The origins of petroleum were not so easily resolved, although many at the time correctly suspected oil was contained in sedimentary rocks. Belsazar de la Motte Hacquet, a native of France and a physician, swept up by the Seven Years’ War and deposited in the mining town of Idrija, Slovenia, became an authority on salt mines and the oil and gas commonly found in them. In 1793, he attributed the origin of petroleum to marine animal matter. This was substantiated five years later by the English chemist Charles Hatchett. Based on laboratory studies of bitumen extracted from seeps in Trinidad, Hatchett suggested in 1798 that these heavy oils were simply decomposed plant and animal matter. As for James Hutton, he postulated in his “Theory of the Earth” that petroleum was distilled from coal.

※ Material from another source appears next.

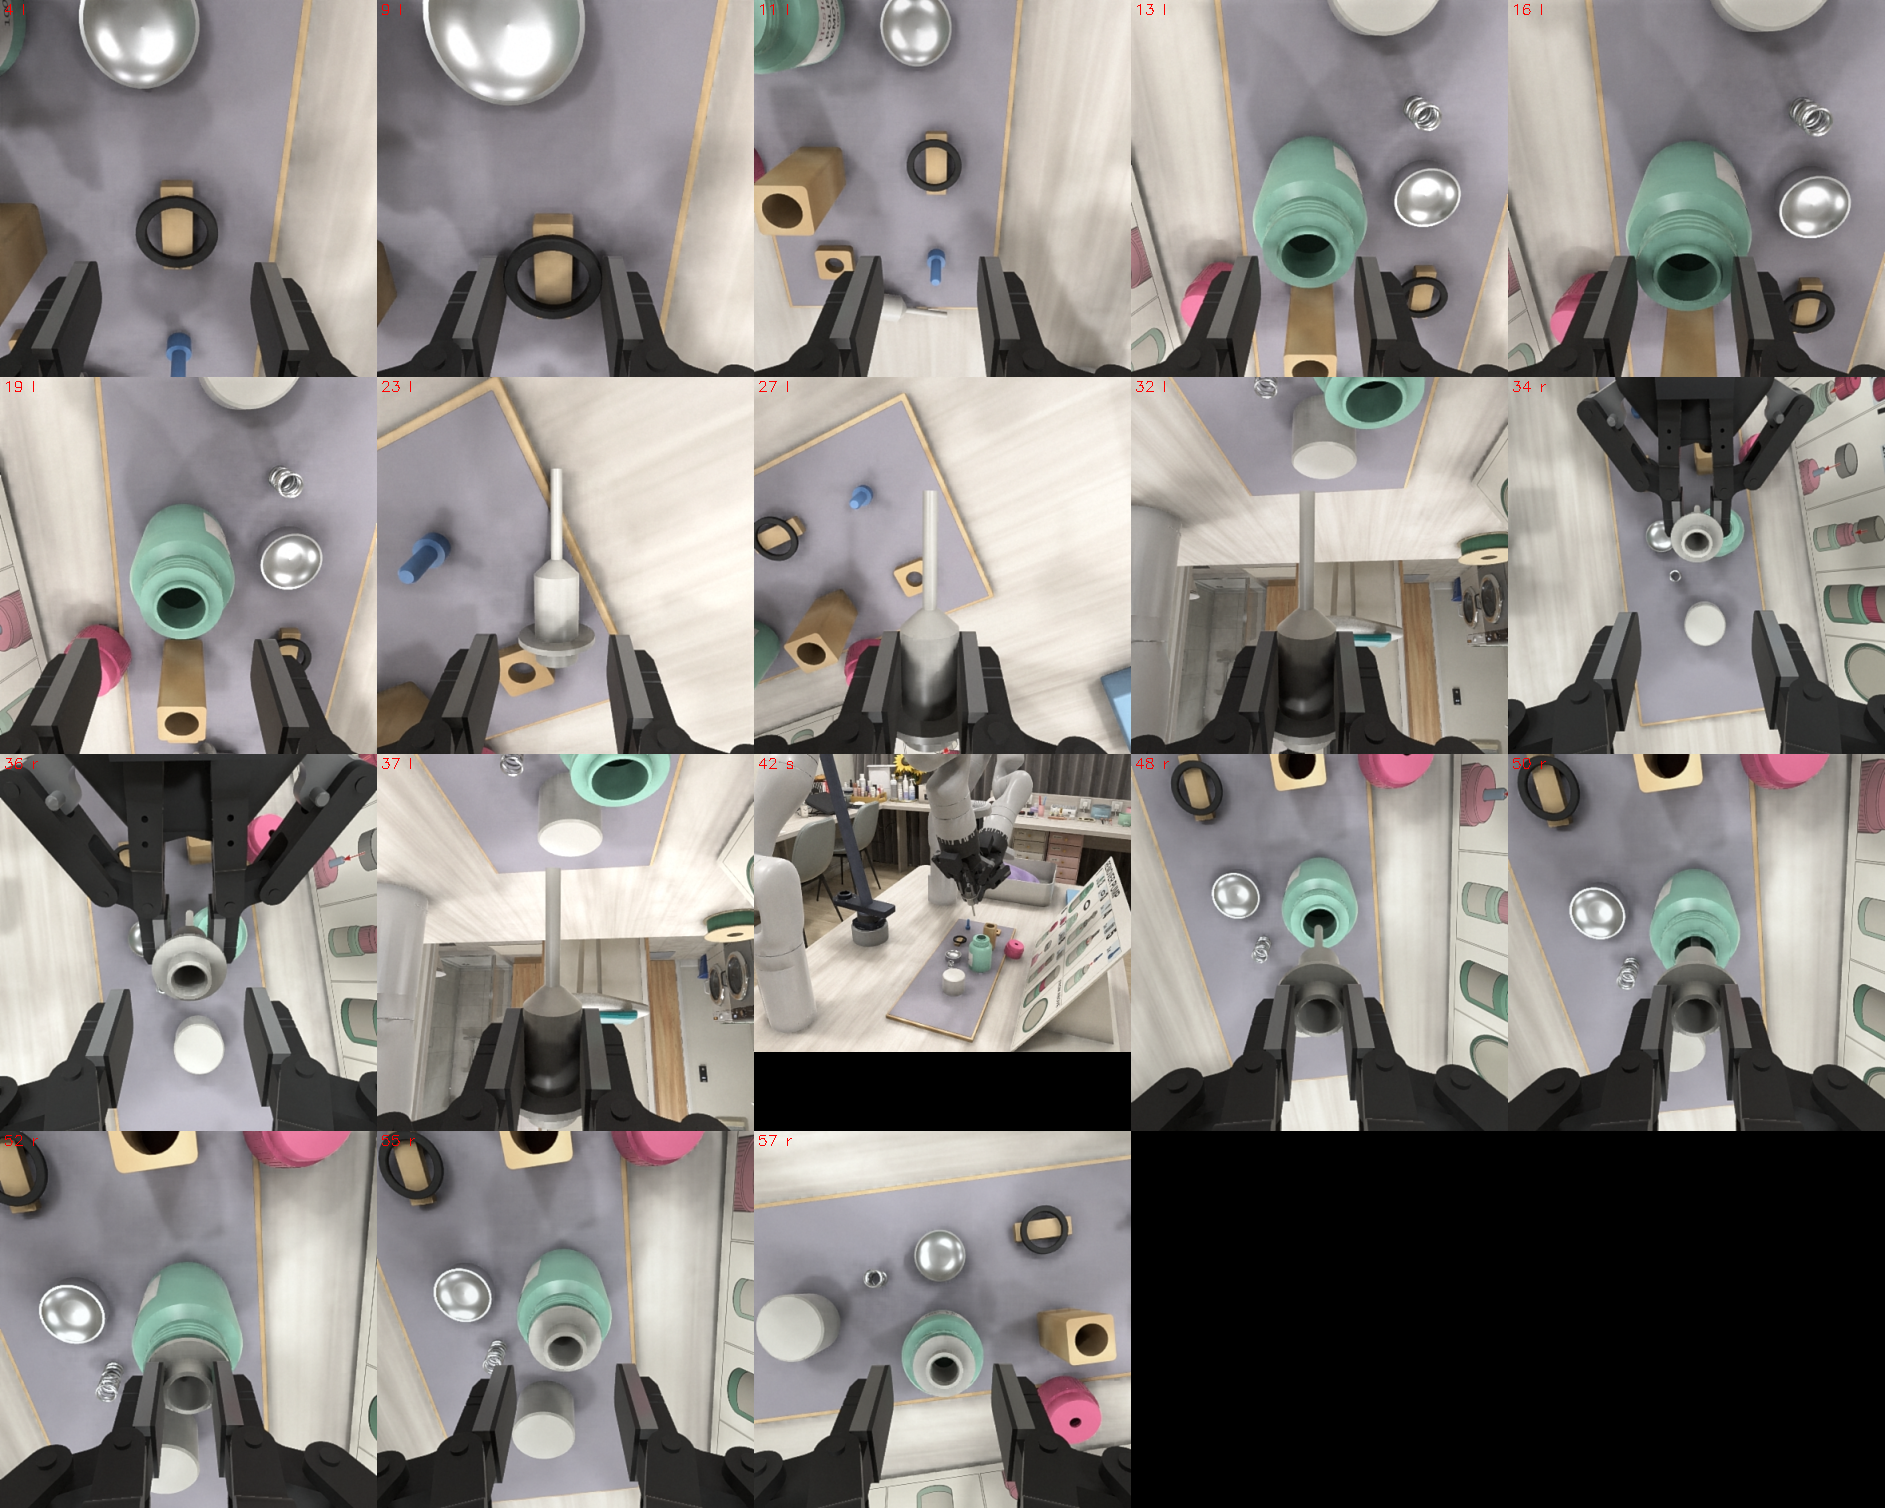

In the bigger scheme of things, Hutton was the first to grasp the full significance and immensity of geologic time. He demonstrated that the hills and mountains of the present day are far from everlasting but have themselves been sculpted by slow processes of uplift and erosion—processes that are ongoing today. The self-made geologist observed that the sedimentary rocks on the earth’s crust bore all the hallmarks of having accumulated exactly like those being deposited in the present. The vast thickness of sedimentary rocks, he surmised, spoke of cycles of erosion and sedimentation for periods of time that could only be described as inconceivably long. In other words, what one can see as rocks and structures on the surface today is in fact something in motion, originating not tens or hundreds of years ago but tens or hundreds of millions of years ago.
Hutton’s ideas were too profound for general comprehension by his contemporaries and gained few adherents until Charles Lyell arrived on the scene. In the late 1820s and early 1830s, the lawyer-turned-geologist wrote the seminal “Principles of Geology: Being an Attempt to Explain the Former Changes in the Earth’s Surface, by References to Causes now in Operation.” The three-volume work was essentially Hutton’s theory, supported by the great wealth of observations that Lyell had made in his homeland Scotland as well as in England and Continental Europe. Charles Lyell crucially popularized James Hutton’s geologic concepts and boiled them down to the memorable line: “The present is the key to the past.”
With these broad principles established, the next step was unraveling the sequence of geologic ages and dating them. The first step had been taken in 1669 when Niels Stensen, better known as Steno, a Danish anatomist and later a Catholic bishop, surmised the superposition principle that says that a rock layer overlying another is always younger than the layer below. The first to use this principle was William Smith, nicknamed the “Father of English Geology,” who mapped stratigraphic layers observed in canal excavations across England, eventually making the first geologic map of England in 1815.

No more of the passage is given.